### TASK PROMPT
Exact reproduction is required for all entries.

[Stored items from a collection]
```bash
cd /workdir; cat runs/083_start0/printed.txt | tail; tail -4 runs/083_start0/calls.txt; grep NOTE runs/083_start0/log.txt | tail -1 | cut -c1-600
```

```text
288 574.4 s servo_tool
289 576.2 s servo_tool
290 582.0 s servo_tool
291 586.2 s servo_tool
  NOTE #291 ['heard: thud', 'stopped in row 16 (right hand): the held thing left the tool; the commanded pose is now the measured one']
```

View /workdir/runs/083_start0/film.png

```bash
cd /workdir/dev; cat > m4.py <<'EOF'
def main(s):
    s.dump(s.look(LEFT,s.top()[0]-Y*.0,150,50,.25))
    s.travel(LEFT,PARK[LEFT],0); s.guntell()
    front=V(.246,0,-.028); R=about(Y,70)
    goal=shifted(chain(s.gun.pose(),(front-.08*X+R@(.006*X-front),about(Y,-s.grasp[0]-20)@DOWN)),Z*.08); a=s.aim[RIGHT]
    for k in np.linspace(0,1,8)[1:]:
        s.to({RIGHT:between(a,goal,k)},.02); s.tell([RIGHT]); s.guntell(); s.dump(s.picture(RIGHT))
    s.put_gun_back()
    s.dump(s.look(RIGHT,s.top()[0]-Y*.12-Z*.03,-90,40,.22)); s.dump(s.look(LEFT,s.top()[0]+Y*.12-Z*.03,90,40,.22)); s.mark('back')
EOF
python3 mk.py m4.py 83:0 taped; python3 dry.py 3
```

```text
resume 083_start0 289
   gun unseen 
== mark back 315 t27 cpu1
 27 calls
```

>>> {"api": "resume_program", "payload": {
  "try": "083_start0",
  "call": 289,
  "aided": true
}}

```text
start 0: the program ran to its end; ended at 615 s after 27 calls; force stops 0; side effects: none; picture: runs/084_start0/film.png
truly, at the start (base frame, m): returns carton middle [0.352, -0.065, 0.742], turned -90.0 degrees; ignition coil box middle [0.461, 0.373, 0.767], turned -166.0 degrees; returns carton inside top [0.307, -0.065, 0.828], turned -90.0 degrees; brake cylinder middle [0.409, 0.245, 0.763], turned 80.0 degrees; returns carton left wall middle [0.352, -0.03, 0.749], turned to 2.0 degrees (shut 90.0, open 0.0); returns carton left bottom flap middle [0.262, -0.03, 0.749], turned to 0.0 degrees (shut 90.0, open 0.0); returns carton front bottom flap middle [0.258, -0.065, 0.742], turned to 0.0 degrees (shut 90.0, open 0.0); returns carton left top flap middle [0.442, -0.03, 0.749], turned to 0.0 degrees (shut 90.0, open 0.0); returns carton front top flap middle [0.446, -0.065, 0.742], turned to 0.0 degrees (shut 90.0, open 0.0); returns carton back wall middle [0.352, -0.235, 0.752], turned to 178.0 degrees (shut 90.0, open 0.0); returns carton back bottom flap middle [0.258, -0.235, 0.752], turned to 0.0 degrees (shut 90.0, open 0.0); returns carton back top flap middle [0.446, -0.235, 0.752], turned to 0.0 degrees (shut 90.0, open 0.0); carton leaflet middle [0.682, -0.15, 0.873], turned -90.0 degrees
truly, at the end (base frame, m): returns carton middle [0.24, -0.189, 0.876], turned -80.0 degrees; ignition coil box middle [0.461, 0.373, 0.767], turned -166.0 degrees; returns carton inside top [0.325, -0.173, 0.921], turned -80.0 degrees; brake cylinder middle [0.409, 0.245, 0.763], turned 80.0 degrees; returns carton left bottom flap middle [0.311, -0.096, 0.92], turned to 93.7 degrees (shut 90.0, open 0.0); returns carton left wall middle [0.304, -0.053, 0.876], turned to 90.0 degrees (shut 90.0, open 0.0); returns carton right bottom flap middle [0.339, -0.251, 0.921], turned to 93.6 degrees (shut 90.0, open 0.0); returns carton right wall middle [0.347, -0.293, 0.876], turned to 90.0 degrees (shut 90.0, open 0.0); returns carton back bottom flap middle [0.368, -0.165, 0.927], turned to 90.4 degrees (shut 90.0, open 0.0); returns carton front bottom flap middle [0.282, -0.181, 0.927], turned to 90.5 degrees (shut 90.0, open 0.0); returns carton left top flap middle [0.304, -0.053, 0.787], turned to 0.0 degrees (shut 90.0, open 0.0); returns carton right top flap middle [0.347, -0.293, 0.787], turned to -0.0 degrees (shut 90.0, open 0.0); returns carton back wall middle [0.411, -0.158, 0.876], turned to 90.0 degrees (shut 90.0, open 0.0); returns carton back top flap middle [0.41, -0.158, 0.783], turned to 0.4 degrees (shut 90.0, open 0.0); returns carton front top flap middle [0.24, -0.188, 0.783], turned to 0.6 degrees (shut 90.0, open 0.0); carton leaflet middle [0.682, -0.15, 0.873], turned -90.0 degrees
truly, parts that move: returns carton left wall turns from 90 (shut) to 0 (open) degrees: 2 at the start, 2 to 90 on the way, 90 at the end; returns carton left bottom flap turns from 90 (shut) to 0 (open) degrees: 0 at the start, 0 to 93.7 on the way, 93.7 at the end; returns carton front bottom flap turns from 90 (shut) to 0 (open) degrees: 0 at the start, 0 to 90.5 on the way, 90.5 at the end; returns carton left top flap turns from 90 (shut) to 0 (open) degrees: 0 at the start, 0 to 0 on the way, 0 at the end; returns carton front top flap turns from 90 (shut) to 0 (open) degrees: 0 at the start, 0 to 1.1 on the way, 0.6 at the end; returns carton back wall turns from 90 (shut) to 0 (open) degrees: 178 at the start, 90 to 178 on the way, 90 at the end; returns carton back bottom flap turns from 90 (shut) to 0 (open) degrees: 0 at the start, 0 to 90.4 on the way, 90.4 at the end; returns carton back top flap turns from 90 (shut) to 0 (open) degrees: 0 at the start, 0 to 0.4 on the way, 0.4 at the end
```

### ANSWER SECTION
```bash
cd /workdir; cat runs/083_start0/printed.txt | tail; tail -4 runs/083_start0/calls.txt; grep NOTE runs/083_start0/log.txt | tail -1 | cut -c1-600
```

```text
288 574.4 s servo_tool
289 576.2 s servo_tool
290 582.0 s servo_tool
291 586.2 s servo_tool
  NOTE #291 ['heard: thud', 'stopped in row 16 (right hand): the held thing left the tool; the commanded pose is now the measured one']
```

View /workdir/runs/083_start0/film.png

```bash
cd /workdir/dev; cat > m4.py <<'EOF'
def main(s):
    s.dump(s.look(LEFT,s.top()[0]-Y*.0,150,50,.25))
    s.travel(LEFT,PARK[LEFT],0); s.guntell()
    front=V(.246,0,-.028); R=about(Y,70)
    goal=shifted(chain(s.gun.pose(),(front-.08*X+R@(.006*X-front),about(Y,-s.grasp[0]-20)@DOWN)),Z*.08); a=s.aim[RIGHT]
    for k in np.linspace(0,1,8)[1:]:
        s.to({RIGHT:between(a,goal,k)},.02); s.tell([RIGHT]); s.guntell(); s.dump(s.picture(RIGHT))
    s.put_gun_back()
    s.dump(s.look(RIGHT,s.top()[0]-Y*.12-Z*.03,-90,40,.22)); s.dump(s.look(LEFT,s.top()[0]+Y*.12-Z*.03,90,40,.22)); s.mark('back')
EOF
python3 mk.py m4.py 83:0 taped; python3 dry.py 3
```

```text
resume 083_start0 289
   gun unseen 
== mark back 315 t27 cpu1
 27 calls
```

>>> {"api": "resume_program", "payload": {
  "try": "083_start0",
  "call": 289,
  "aided": true
}}

```text
start 0: the program ran to its end; ended at 615 s after 27 calls; force stops 0; side effects: none; picture: runs/084_start0/film.png
truly, at the start (base frame, m): returns carton middle [0.352, -0.065, 0.742], turned -90.0 degrees; ignition coil box middle [0.461, 0.373, 0.767], turned -166.0 degrees; returns carton inside top [0.307, -0.065, 0.828], turned -90.0 degrees; brake cylinder middle [0.409, 0.245, 0.763], turned 80.0 degrees; returns carton left wall middle [0.352, -0.03, 0.749], turned to 2.0 degrees (shut 90.0, open 0.0); returns carton left bottom flap middle [0.262, -0.03, 0.749], turned to 0.0 degrees (shut 90.0, open 0.0); returns carton front bottom flap middle [0.258, -0.065, 0.742], turned to 0.0 degrees (shut 90.0, open 0.0); returns carton left top flap middle [0.442, -0.03, 0.749], turned to 0.0 degrees (shut 90.0, open 0.0); returns carton front top flap middle [0.446, -0.065, 0.742], turned to 0.0 degrees (shut 90.0, open 0.0); returns carton back wall middle [0.352, -0.235, 0.752], turned to 178.0 degrees (shut 90.0, open 0.0); returns carton back bottom flap middle [0.258, -0.235, 0.752], turned to 0.0 degrees (shut 90.0, open 0.0); returns carton back top flap middle [0.446, -0.235, 0.752], turned to 0.0 degrees (shut 90.0, open 0.0); carton leaflet middle [0.682, -0.15, 0.873], turned -90.0 degrees
truly, at the end (base frame, m): returns carton middle [0.24, -0.189, 0.876], turned -80.0 degrees; ignition coil box middle [0.461, 0.373, 0.767], turned -166.0 degrees; returns carton inside top [0.325, -0.173, 0.921], turned -80.0 degrees; brake cylinder middle [0.409, 0.245, 0.763], turned 80.0 degrees; returns carton left bottom flap middle [0.311, -0.096, 0.92], turned to 93.7 degrees (shut 90.0, open 0.0); returns carton left wall middle [0.304, -0.053, 0.876], turned to 90.0 degrees (shut 90.0, open 0.0); returns carton right bottom flap middle [0.339, -0.251, 0.921], turned to 93.6 degrees (shut 90.0, open 0.0); returns carton right wall middle [0.347, -0.293, 0.876], turned to 90.0 degrees (shut 90.0, open 0.0); returns carton back bottom flap middle [0.368, -0.165, 0.927], turned to 90.4 degrees (shut 90.0, open 0.0); returns carton front bottom flap middle [0.282, -0.181, 0.927], turned to 90.5 degrees (shut 90.0, open 0.0); returns carton left top flap middle [0.304, -0.053, 0.787], turned to 0.0 degrees (shut 90.0, open 0.0); returns carton right top flap middle [0.347, -0.293, 0.787], turned to -0.0 degrees (shut 90.0, open 0.0); returns carton back wall middle [0.411, -0.158, 0.876], turned to 90.0 degrees (shut 90.0, open 0.0); returns carton back top flap middle [0.41, -0.158, 0.783], turned to 0.4 degrees (shut 90.0, open 0.0); returns carton front top flap middle [0.24, -0.188, 0.783], turned to 0.6 degrees (shut 90.0, open 0.0); carton leaflet middle [0.682, -0.15, 0.873], turned -90.0 degrees
truly, parts that move: returns carton left wall turns from 90 (shut) to 0 (open) degrees: 2 at the start, 2 to 90 on the way, 90 at the end; returns carton left bottom flap turns from 90 (shut) to 0 (open) degrees: 0 at the start, 0 to 93.7 on the way, 93.7 at the end; returns carton front bottom flap turns from 90 (shut) to 0 (open) degrees: 0 at the start, 0 to 90.5 on the way, 90.5 at the end; returns carton left top flap turns from 90 (shut) to 0 (open) degrees: 0 at the start, 0 to 0 on the way, 0 at the end; returns carton front top flap turns from 90 (shut) to 0 (open) degrees: 0 at the start, 0 to 1.1 on the way, 0.6 at the end; returns carton back wall turns from 90 (shut) to 0 (open) degrees: 178 at the start, 90 to 178 on the way, 90 at the end; returns carton back bottom flap turns from 90 (shut) to 0 (open) degrees: 0 at the start, 0 to 90.4 on the way, 90.4 at the end; returns carton back top flap turns from 90 (shut) to 0 (open) degrees: 0 at the start, 0 to 0.4 on the way, 0.4 at the end
```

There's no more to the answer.